Meanwhile, Hildern’s daughter Penelope learns of her mother’s death. Having been told for years that her mother was dead, Penelope reacts with shock when learning that her mother had been alive and institutionalized all that time. Worried that Penelope's emotional outburst may be a sign that she has inherited her mother's insanity, Hildern injects her with the serum.
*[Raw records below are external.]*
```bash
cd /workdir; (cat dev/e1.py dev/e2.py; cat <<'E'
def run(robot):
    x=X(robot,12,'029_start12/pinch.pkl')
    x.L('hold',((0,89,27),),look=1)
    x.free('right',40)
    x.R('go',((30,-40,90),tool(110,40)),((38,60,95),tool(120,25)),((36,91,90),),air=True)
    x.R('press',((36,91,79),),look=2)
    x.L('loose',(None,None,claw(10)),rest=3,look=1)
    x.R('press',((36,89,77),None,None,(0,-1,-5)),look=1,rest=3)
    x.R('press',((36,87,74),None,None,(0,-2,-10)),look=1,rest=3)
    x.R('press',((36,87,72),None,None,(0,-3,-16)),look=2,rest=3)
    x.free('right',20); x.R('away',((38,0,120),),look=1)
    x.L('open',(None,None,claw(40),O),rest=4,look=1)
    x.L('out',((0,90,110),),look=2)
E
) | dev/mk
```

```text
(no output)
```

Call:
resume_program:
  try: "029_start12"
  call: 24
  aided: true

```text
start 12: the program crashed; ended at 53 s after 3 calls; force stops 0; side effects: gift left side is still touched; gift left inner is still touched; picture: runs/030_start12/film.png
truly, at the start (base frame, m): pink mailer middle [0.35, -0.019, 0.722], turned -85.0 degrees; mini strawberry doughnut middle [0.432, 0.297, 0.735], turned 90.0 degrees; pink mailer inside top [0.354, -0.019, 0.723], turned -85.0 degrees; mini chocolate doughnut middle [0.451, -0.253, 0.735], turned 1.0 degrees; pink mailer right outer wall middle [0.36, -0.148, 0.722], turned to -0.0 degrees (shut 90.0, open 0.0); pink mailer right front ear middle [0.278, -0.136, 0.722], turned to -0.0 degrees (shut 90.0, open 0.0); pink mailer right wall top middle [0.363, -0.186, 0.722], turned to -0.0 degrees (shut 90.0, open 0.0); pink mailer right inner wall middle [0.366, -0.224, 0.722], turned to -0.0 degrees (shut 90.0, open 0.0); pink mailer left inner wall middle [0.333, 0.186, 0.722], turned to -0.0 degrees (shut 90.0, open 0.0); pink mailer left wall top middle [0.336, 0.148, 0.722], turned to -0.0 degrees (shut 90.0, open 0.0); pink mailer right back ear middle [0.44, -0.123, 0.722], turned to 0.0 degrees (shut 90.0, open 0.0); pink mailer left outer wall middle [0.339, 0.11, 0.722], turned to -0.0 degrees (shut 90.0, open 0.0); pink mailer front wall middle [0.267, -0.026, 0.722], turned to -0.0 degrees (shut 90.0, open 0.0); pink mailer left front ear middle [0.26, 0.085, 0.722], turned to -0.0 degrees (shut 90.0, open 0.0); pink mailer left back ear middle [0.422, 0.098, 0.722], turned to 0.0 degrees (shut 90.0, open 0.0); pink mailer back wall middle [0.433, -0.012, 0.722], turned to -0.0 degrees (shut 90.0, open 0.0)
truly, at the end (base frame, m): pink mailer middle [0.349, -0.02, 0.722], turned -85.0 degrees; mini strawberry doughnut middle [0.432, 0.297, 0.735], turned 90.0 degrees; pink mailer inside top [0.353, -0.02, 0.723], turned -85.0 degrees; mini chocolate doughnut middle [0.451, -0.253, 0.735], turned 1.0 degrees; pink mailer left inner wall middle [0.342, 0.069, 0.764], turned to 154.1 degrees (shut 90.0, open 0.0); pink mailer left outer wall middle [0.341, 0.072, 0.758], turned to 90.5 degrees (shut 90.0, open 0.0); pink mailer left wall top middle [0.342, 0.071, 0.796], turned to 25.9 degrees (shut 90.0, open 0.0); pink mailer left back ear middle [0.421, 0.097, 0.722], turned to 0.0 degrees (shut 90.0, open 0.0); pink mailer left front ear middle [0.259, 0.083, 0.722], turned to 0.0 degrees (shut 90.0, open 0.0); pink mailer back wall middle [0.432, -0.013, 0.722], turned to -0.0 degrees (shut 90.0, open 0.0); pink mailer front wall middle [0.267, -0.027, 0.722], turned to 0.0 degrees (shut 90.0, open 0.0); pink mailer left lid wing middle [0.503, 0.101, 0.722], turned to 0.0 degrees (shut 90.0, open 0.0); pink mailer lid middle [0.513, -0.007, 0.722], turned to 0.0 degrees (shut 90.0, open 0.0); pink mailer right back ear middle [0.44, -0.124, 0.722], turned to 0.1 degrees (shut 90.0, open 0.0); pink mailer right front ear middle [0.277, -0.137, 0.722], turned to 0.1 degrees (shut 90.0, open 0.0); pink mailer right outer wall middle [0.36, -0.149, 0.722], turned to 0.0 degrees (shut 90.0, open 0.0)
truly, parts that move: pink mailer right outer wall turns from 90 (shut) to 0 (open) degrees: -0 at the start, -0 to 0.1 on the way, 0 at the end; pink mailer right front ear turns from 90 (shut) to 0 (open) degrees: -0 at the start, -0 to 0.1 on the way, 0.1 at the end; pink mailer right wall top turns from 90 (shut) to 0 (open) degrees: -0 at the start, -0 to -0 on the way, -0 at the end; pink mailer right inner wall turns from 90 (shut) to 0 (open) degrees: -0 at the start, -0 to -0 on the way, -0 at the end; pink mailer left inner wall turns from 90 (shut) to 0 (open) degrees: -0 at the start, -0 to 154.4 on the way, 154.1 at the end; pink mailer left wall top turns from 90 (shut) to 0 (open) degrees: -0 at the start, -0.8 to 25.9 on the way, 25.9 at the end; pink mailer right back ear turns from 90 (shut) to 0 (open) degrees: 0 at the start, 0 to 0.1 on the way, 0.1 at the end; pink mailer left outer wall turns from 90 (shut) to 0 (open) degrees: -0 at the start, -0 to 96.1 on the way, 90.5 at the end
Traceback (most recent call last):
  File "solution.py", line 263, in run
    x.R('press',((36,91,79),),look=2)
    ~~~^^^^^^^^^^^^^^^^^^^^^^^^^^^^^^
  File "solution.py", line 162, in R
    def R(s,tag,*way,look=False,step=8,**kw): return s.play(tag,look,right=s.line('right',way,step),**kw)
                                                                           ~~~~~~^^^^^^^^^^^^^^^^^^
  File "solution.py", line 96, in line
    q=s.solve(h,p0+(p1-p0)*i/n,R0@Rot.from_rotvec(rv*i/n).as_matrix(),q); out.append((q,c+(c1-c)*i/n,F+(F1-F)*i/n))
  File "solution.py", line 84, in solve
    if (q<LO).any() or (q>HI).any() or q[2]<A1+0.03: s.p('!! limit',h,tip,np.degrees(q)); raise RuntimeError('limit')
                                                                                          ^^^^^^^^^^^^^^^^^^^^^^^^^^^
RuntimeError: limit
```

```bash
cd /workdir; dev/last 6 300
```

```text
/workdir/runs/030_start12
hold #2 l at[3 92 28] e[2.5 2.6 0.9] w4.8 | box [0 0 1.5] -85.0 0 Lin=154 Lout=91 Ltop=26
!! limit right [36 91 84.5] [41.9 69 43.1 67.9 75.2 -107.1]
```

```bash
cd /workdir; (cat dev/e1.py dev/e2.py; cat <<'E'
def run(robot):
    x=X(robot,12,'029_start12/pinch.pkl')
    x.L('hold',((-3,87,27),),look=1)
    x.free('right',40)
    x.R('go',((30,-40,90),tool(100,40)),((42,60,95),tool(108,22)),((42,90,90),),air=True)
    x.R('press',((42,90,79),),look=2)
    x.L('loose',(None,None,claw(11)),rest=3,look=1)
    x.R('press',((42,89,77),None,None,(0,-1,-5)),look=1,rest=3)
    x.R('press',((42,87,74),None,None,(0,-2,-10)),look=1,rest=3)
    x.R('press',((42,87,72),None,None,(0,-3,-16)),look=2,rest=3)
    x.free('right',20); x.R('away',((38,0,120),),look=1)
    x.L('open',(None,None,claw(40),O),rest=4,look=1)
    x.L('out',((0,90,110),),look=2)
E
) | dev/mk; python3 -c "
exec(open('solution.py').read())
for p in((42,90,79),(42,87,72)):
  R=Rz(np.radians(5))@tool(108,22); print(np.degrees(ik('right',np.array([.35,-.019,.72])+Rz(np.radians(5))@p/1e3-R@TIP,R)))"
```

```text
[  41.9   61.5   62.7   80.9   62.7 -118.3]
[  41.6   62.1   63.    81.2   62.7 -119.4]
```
The next day Hildern is shocked to see that the monkey has gone berserk, having gained the strength to escape from its cage and wreak havoc in the lab. Penelope has also left the house and made her way to the city, where she assaults several men at a tavern and then, when chased by the other patrons, murders another man at a warehouse. Because the dead man was himself an escapee from James Hildern’s asylum, James has sent men to the city. There they apprehend Penelope and bring her to the asylum, where a blood test reveals the serum. James realizes that his brother has experimented on Penelope, which could unleash a scandal should it become known to others. Since James’s experiments have stalled - threatening his own chances of winning the Richter Prize - James decides to steal his brother’s research, including the skeleton.
James’s thief carries the skeleton out of the lab and unwittingly exposes it to rain. When the carriage taking the skeleton overturns, the skeleton - now coming alive - escapes. Hildern tries to follow the carriage, but turns back when he sees an ominous cloaked figure nearby. Returning home, Hildern finds that the skeleton’s fleshy finger has begun to move. Terrified, Hildern throws the finger into the fire. Soon, the creature, now encased in flesh but otherwise hollow, returns to Hildern’s house and terrorizes him, but spares his life.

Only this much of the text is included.